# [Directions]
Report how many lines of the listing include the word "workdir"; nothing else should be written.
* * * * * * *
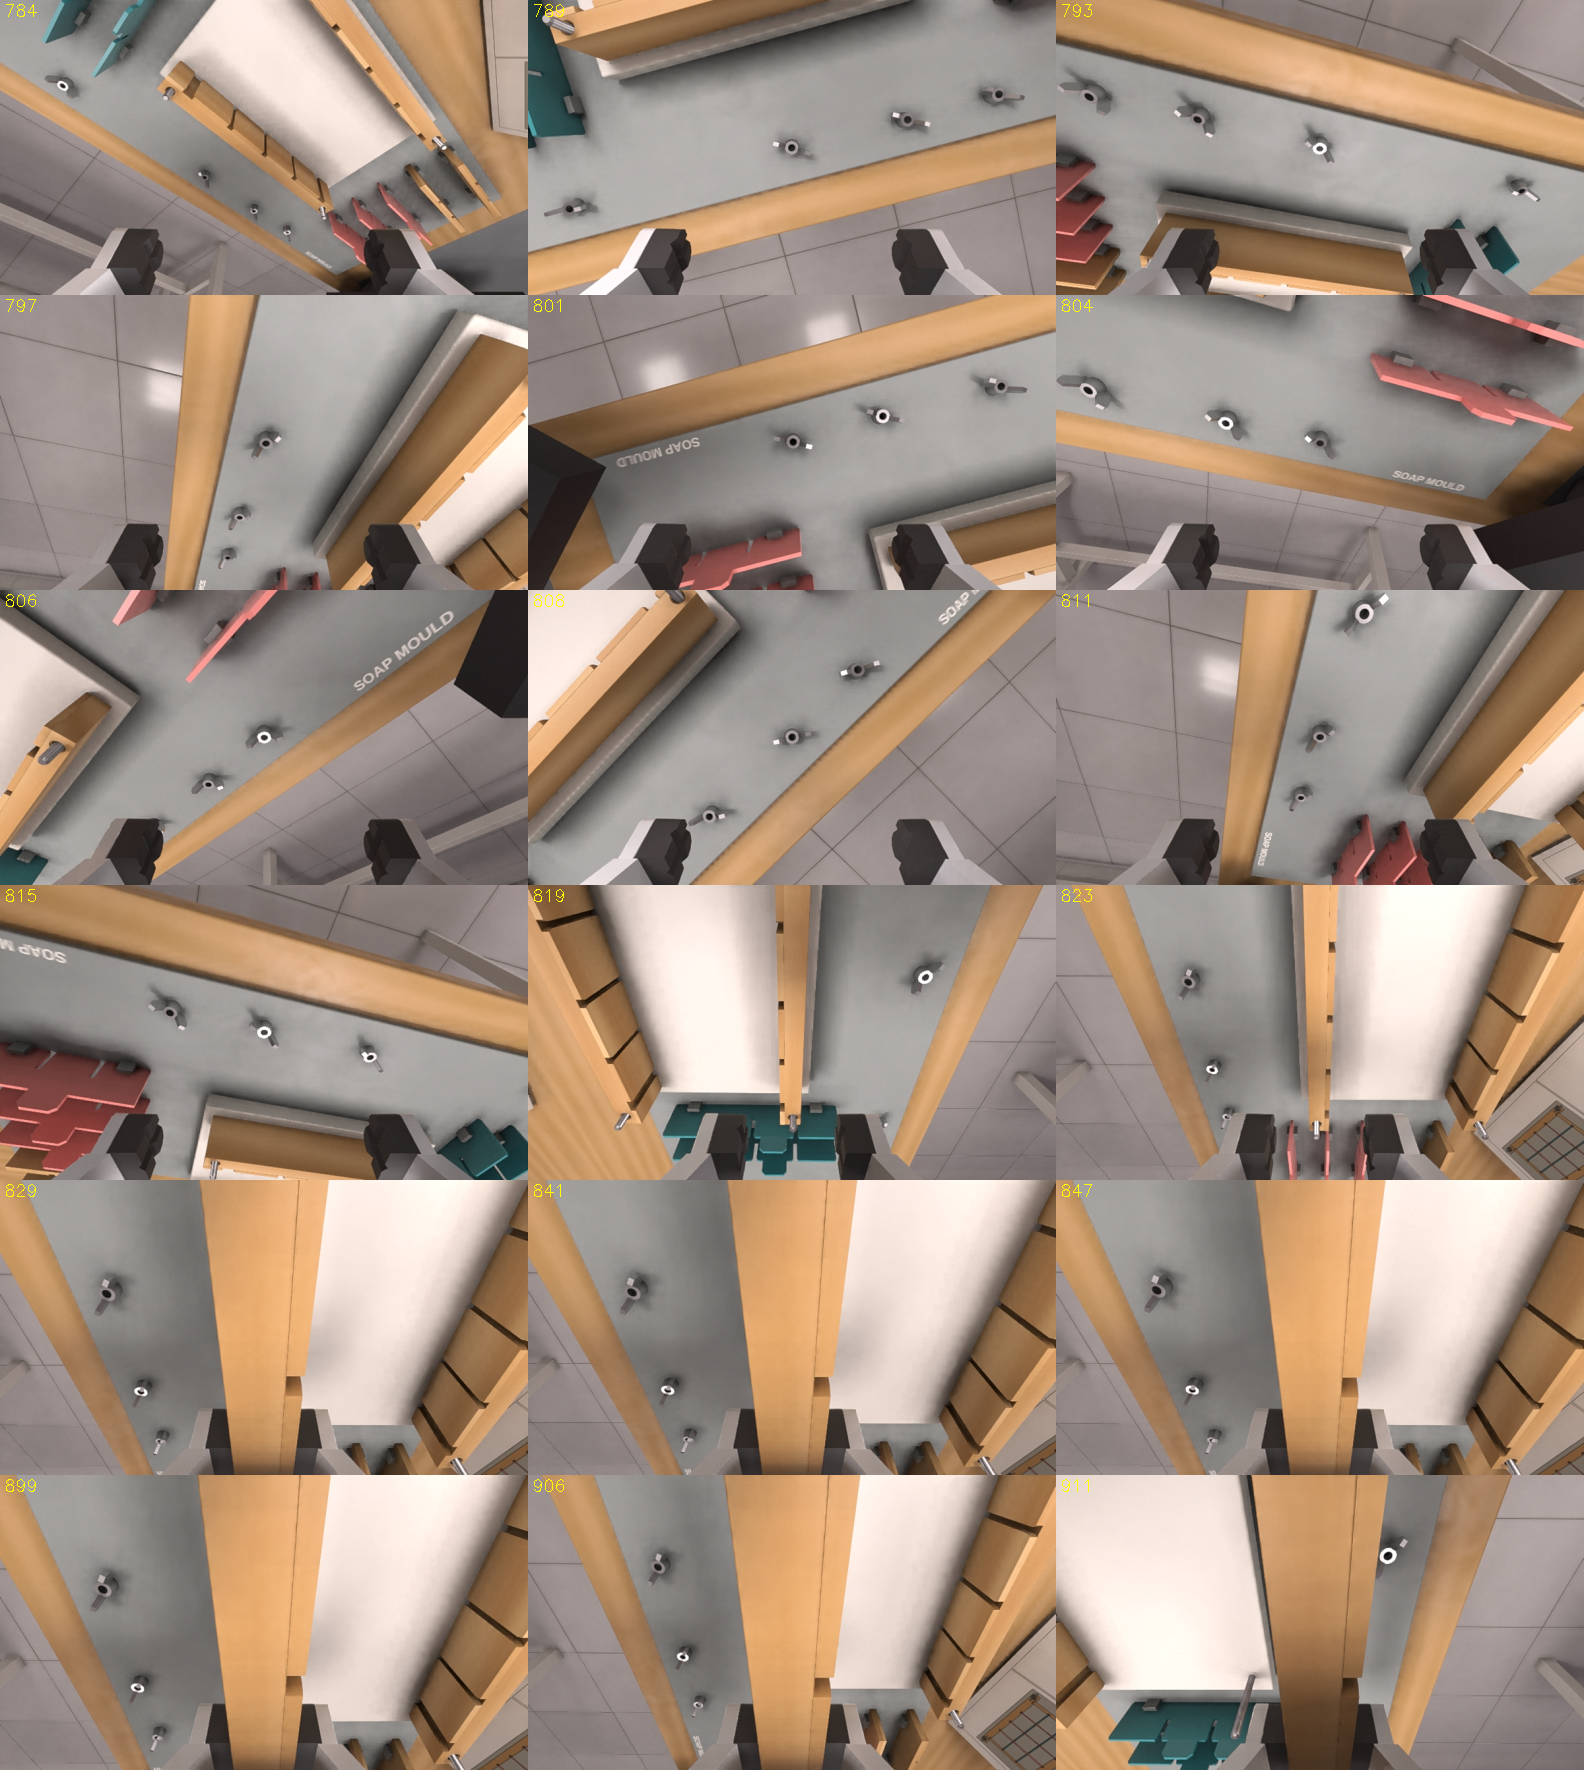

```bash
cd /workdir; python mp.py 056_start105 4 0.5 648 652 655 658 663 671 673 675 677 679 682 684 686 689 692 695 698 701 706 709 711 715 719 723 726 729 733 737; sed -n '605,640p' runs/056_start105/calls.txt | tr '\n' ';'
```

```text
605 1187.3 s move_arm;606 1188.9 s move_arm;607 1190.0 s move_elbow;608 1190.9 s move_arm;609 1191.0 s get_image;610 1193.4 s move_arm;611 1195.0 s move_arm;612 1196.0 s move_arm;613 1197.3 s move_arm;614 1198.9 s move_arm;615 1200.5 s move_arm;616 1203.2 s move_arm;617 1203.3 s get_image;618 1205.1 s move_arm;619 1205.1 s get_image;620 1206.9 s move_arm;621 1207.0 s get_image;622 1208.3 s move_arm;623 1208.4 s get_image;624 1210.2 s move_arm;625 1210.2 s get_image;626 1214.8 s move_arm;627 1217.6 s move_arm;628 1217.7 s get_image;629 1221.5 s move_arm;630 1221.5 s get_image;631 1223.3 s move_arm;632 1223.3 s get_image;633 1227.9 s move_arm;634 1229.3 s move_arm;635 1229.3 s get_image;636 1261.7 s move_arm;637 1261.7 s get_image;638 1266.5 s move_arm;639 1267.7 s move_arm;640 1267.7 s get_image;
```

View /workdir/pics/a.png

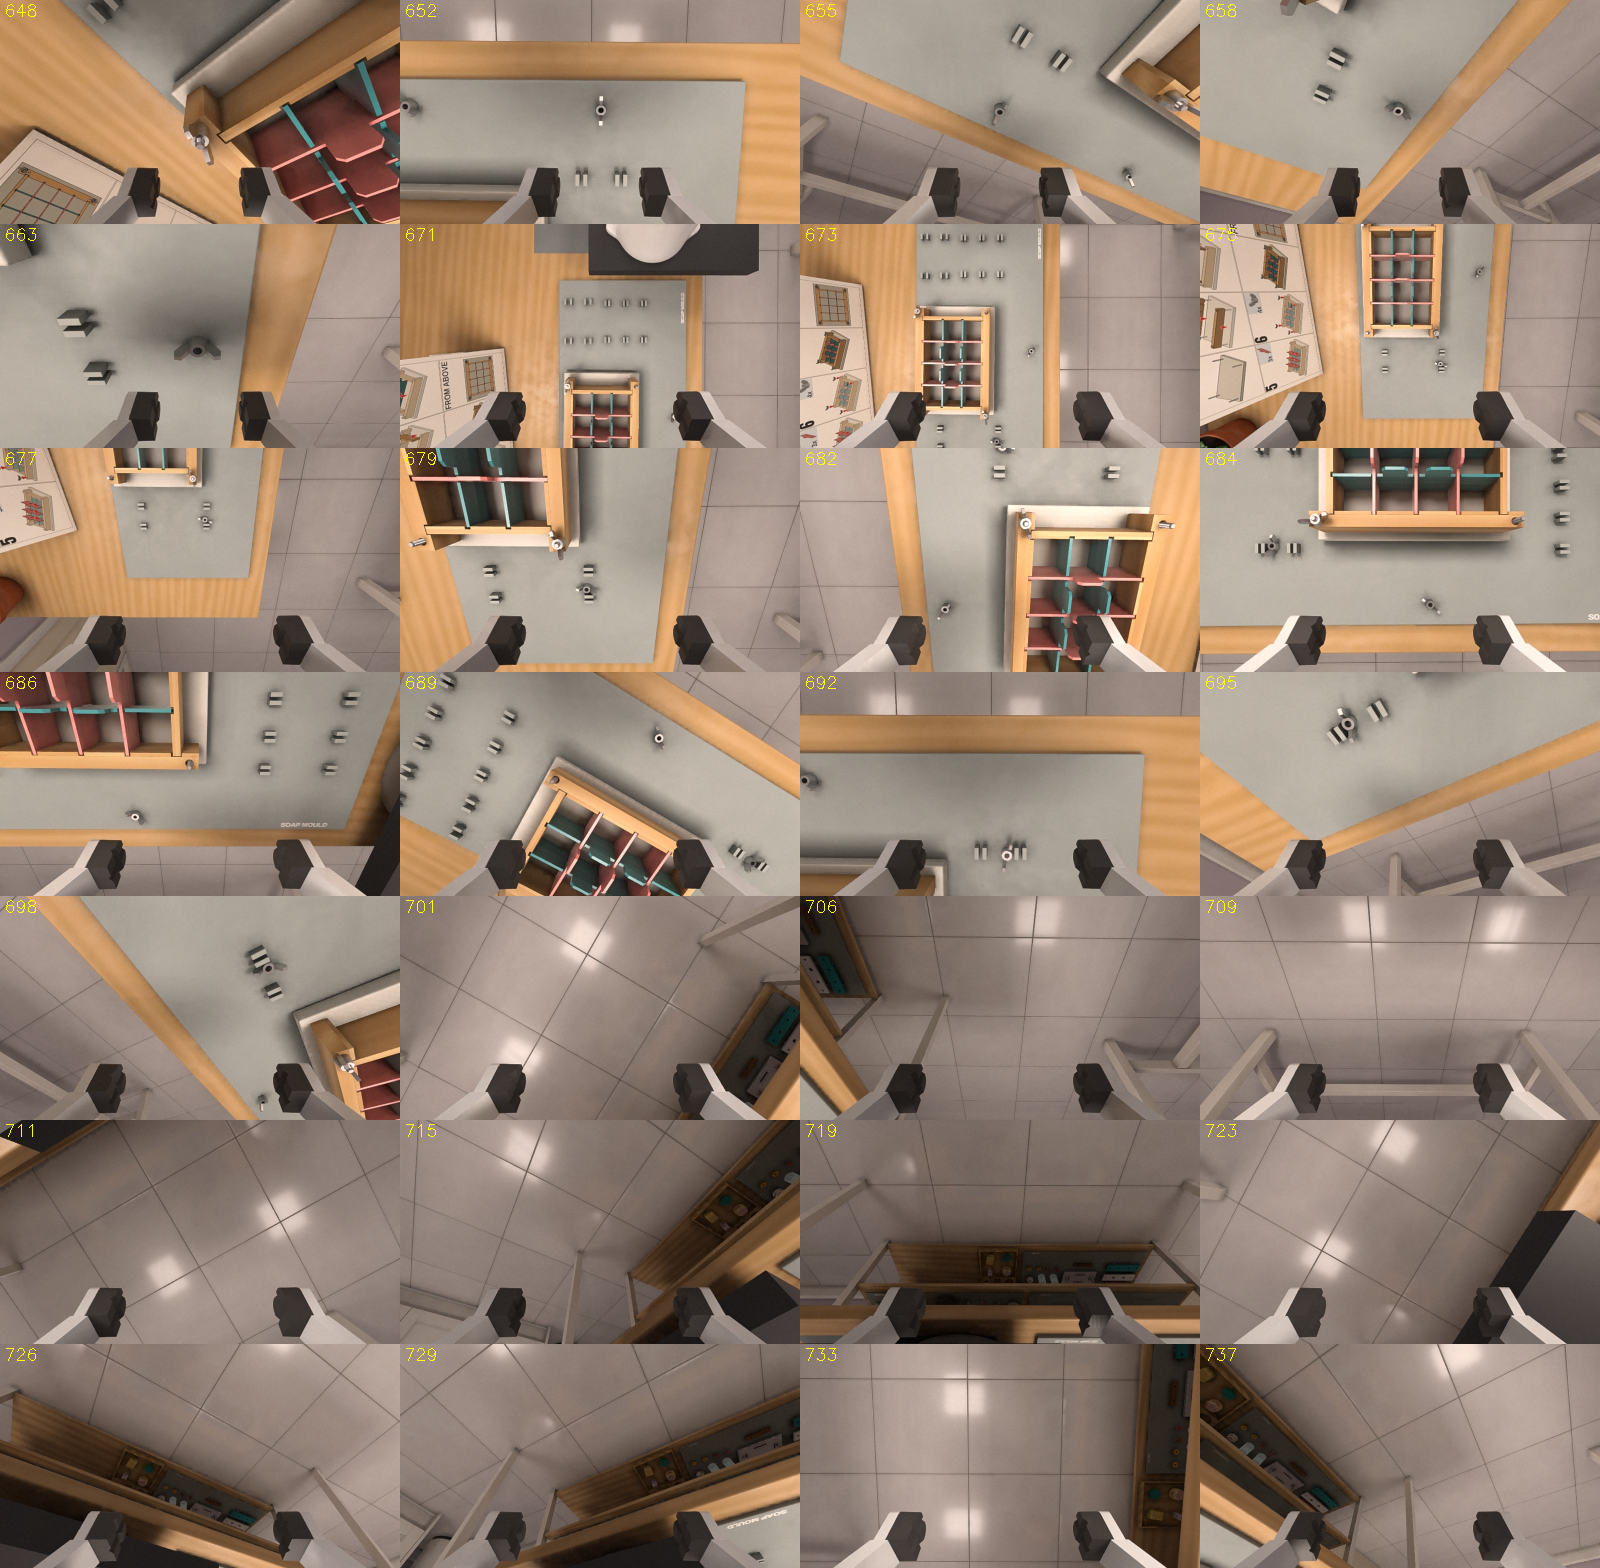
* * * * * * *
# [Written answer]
2